Мы из блюза
Шрифт:
– Коровьев Григорий Павлович, одна тысяча восемьсот шестьдесят девятого года рождения. Мещанин Тамбовской губернии. В Петрограде недавно, проживаю в съемной комнате на Крюковом канале, - я назвал адрес и изложил обстоятельства происшествия.
– Когда б не господин офицер, ручаюсь, расстался бы с жизнью. На разговоры у него времени не было, решали малые доли секунды.
– Благодарю, Григорий Павлович, всё записал, - ответил городовой. – Теперь с вами, ваше благородие.
– Пятого гусарского Александрийского полка прапорщик Гумилёв, Николай Степанович. В Петербурге нахожусь проездом с фронта в Николаевское училище, где буду держать экзамен на чин корнета, вот предписание. Постоянно проживаю в Царском Селе, в Петербурге же квартирую
Нет, мне вот очень интересно: а каких-нибудь простых людей я тут встречать буду? То, что Гумилев – очень мощный поэт, я знал. Если покопаться в памяти, может, даже что-то из его текстов вспомню. А пока я пытался вспомнить хоть пару строк, поэт-гусар, но не Денис Давыдов, в двух словах повторил историю своего подвига.
Потом прибыли еще полицейские, нас с Гумилевым сопроводили в участок, откуда, после того, как мы изучили и подписали составленный в мозговыносящих фразах протокол, отпустили с миром. Меня потрясли ровно две вещи: никто не потребовал с меня никаких документов, и никто не узнал во мне Распутина, хотя приставучий, как репей, городовой Парамонов, если не путаю, как раз отсюда.
– У меня изрядная память на лица, - сообщил Гумилёв, когда мы вышли на улицу. – И я стопроцентно уверен в том, что никакой вы не Коровьев, а как раз Распутин, хотя, конечно, образ поменяли радикально. Не желаете ли объясниться?
– Что вам сказать, Николай Степанович… Я попробую ответить на вопрос и, клянусь, максимально честно. Но сперва скажите, вот это:
Милый мальчик, ты так весел, так светла твоя улыбка,
Не проси об этом счастье, отравляющем миры,
Ты не знаешь, ты не знаешь, что такое эта скрипка,
Что такое темный ужас начинателя игры!
Не ваши ли стихи?
Он посмотрел на меня совсем уже оторопело.
– Мои…
– Поздравляю, вы – большой поэт.
– Спасибо, я знаю, - ответил Гумилев. – Но не выпить ли нам под такие разговоры?
Не нашел причин отказать своему спасителю, и мы отменно посидели в кафе за коньяком и кофе. Я рассказал ему свою историю под честное слово, что он не станет пересказывать ее, и пригласил на концерт к Юсупову.
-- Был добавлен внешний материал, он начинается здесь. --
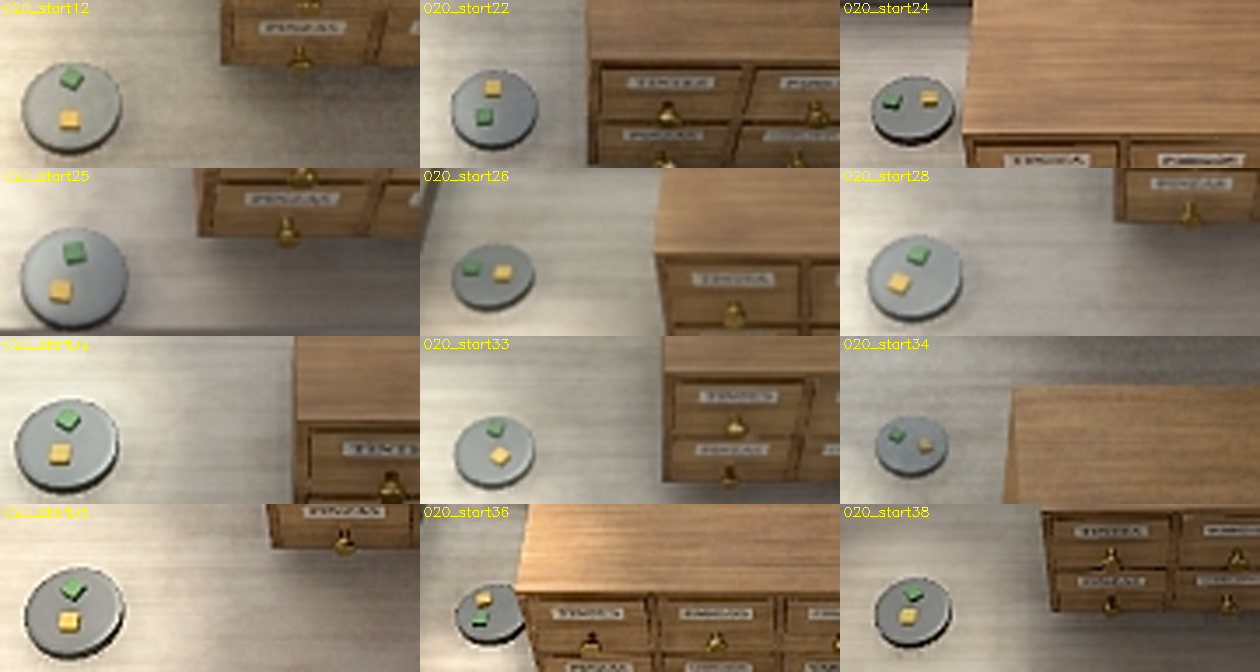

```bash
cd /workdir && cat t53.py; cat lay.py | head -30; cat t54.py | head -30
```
Настала пора прощаться. Вышли из кафе и уже пожимали руки, когда прямо перед нами остановилась коляска и из нее выскочила дорого одетая барышня в шляпке с вуалью.
– Старец Григорий! Вот вы где! А мы вас совсем потеряли! Что же вы бросили чад своих? Третий день как пропали, а слухи о вас ходят самые удивительные…
Да что ж за день-то, мать вашу!
– I'm sorry, miss. It seems you've made a mistake and I'm the wrong one. I'm sorry about the misunderstanding and that I unwittingly disappointed you[1], - произнес я, виновато улыбаясь и участливо глядя барышне в глаза.
– Ох, простите… I am very sorry mister, I was wrong![2] – пунцовая девушка сделала книксен, пулей влетела в коляску и покинула нас.
– В удивительные времена живём, - покачал головой Гумилёв. – Честь имею.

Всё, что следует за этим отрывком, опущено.